Quanto à constitucionalidade.
A Constituição Federal de 1969 contemplava, em seu art. 184, o pagamento de pensão vitalícia para ex-Presidentes da República, e este dispositivo era o fundamento de validade para que os Estados da Federação adotassem regra similar para seus ex-Governadores.
Sobre o assunto, o Supremo Tribunal Federal decidiu, em atenção ao princípio da simetria, que tais pensões somente seriam válidas enquanto vigente o padrão da Constituição da República (ADIn/MC 1.461-7).
Revogada aquela disposição, como se deu a partir da promulgação da Constituição Federal de 1988 (que não tratou do assunto), as Constituições Estaduais perderam o suporte de validade.
No caso de Roraima, a norma estadual que confere pensão vitalícia a ex-Governadores é de 03 de janeiro de 2007 e a Constituição Estadual, assim como o próprio Estado de Roraima, são posteriores a Carta Federal de 1988.
Vale dizer, não há amparo jurídico na Constituição Federal que empreste validade ao art. 61-A da Constituição Estadual de Roraima.
Nesse sentido, em recente decisão (ADIn 3.853-2), o Supremo Tribunal Federal, analisando pensão semelhante concedida ao ex-Governador do Mato Grosso do Sul (Zeca do PT), decidiu ser inconstitucional esse tipo de benefício, por violação ao princípio da simetria, dentre outros.
Sendo assim, diante desse forte precedente de nossa Suprema Corte, podemos concluir que:
1) É inconstitucional a pensão vitalícia estipulada no artigo 61-A da Constituição Estadual de Roraima, acrescido pela Emenda n.° 18, de 03 de janeiro de 2007, por violação ao princípio da simetria.

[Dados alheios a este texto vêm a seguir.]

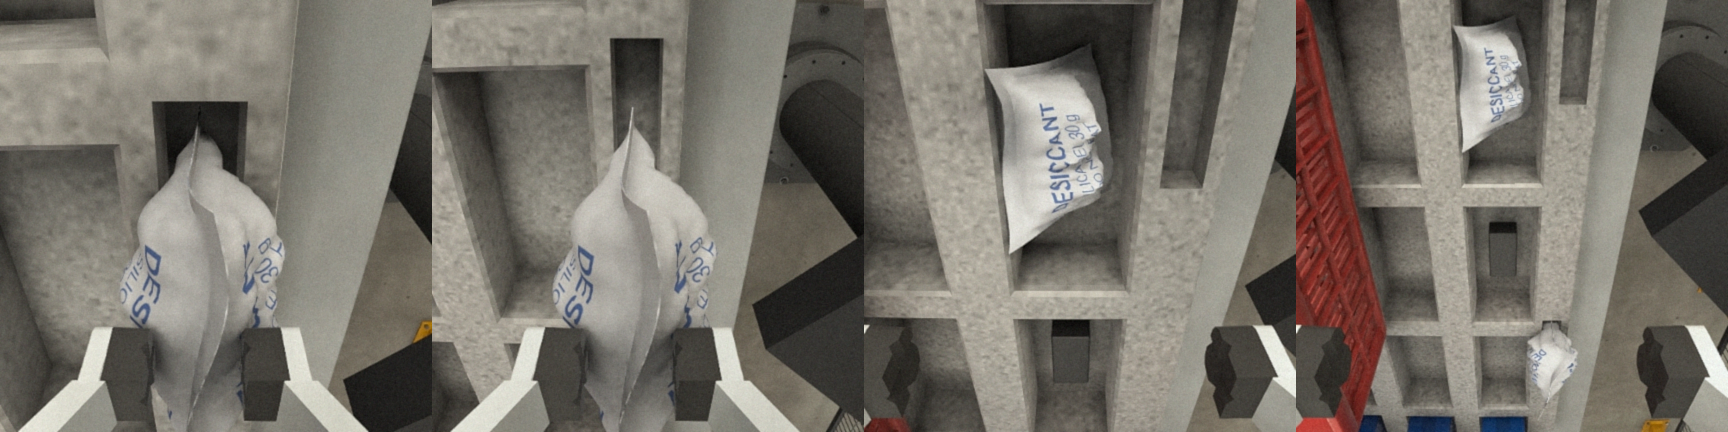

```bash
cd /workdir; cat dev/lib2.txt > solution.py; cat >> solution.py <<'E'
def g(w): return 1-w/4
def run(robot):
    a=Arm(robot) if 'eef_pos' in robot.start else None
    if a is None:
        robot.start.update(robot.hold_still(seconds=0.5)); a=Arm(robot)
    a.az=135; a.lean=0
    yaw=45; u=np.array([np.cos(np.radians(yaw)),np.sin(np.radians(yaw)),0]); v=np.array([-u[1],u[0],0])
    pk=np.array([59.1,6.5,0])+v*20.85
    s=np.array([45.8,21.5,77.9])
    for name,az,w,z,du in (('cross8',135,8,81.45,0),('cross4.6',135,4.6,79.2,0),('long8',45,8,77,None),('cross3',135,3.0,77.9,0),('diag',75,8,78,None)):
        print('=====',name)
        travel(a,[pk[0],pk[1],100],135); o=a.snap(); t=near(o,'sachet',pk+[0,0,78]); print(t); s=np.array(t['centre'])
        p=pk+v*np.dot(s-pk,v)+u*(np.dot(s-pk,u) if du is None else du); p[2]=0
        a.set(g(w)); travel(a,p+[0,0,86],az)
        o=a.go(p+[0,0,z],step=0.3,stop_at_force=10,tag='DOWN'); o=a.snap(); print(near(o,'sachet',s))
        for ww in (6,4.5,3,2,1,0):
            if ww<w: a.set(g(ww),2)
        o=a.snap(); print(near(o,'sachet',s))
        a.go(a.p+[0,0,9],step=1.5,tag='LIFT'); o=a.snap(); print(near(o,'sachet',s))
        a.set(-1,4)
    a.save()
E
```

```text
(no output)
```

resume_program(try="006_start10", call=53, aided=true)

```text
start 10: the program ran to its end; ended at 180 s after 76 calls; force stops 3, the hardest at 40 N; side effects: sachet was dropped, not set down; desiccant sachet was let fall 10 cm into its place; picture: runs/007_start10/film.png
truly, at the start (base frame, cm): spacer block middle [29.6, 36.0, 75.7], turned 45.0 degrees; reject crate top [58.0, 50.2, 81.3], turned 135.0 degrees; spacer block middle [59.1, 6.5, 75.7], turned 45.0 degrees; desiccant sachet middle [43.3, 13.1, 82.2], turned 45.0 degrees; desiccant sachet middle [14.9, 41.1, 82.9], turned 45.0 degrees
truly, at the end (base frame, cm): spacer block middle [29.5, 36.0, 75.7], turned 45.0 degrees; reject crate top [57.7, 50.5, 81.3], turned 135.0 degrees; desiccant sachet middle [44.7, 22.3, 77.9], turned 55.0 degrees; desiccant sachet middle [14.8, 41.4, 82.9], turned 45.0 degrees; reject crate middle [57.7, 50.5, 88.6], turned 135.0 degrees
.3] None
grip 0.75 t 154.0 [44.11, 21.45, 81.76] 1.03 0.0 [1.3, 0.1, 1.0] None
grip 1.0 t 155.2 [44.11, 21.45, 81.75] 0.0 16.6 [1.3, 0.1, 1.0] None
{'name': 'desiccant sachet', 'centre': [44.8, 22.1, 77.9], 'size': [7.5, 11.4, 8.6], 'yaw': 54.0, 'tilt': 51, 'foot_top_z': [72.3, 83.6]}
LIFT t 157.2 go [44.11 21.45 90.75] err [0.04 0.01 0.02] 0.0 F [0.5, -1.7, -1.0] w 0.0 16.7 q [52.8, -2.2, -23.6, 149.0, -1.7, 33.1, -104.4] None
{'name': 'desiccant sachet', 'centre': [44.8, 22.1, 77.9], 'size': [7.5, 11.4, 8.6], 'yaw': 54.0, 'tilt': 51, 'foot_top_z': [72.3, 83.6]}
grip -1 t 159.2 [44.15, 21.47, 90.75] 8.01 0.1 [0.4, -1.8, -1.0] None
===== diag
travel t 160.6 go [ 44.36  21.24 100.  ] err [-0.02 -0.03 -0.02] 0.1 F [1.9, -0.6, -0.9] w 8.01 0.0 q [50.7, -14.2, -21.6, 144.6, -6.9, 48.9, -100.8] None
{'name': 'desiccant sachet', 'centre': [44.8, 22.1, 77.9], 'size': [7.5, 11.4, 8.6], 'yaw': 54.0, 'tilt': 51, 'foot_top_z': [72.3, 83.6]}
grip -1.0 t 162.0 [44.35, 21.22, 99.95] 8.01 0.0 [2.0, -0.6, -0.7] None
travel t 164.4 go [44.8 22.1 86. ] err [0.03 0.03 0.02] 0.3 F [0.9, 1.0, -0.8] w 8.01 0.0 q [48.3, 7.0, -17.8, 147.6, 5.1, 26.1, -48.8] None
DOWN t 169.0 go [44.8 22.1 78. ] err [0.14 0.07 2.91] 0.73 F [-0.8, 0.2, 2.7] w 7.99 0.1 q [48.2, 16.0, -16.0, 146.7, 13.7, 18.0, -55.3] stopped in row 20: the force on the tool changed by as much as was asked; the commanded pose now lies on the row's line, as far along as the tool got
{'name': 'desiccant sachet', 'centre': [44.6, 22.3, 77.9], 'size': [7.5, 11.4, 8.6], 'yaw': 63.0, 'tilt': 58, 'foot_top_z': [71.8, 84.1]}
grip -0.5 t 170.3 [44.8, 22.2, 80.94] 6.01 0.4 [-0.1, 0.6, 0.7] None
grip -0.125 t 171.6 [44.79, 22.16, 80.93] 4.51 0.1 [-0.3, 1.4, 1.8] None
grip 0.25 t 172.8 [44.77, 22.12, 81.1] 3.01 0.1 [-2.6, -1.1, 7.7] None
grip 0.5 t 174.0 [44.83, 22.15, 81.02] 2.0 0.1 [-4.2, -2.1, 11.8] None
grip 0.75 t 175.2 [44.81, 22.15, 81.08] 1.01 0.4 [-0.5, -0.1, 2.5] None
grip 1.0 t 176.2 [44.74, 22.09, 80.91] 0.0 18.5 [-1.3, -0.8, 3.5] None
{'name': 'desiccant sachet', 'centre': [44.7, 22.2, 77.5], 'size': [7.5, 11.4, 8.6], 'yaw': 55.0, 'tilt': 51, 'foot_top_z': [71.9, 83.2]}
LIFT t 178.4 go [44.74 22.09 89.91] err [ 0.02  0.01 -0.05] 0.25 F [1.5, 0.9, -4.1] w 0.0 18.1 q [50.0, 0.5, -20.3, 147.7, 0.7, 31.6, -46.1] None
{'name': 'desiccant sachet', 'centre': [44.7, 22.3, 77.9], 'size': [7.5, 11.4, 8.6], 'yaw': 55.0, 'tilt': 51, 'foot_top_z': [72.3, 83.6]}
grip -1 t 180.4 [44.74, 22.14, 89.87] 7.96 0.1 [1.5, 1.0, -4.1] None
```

2) Enquanto esta inconstitucionalidade não for declarada pelo Judiciário ou o referido dispositivo não for revogado pelo Legislativo, a norma em questão tem validade jurídica e, como não sofre qualquer restrição temporal, se aplica a todos os ex-Governadores (excluídos os do ex-Território) que exerceram mandato em período anterior a vigência da referida emenda constitucional.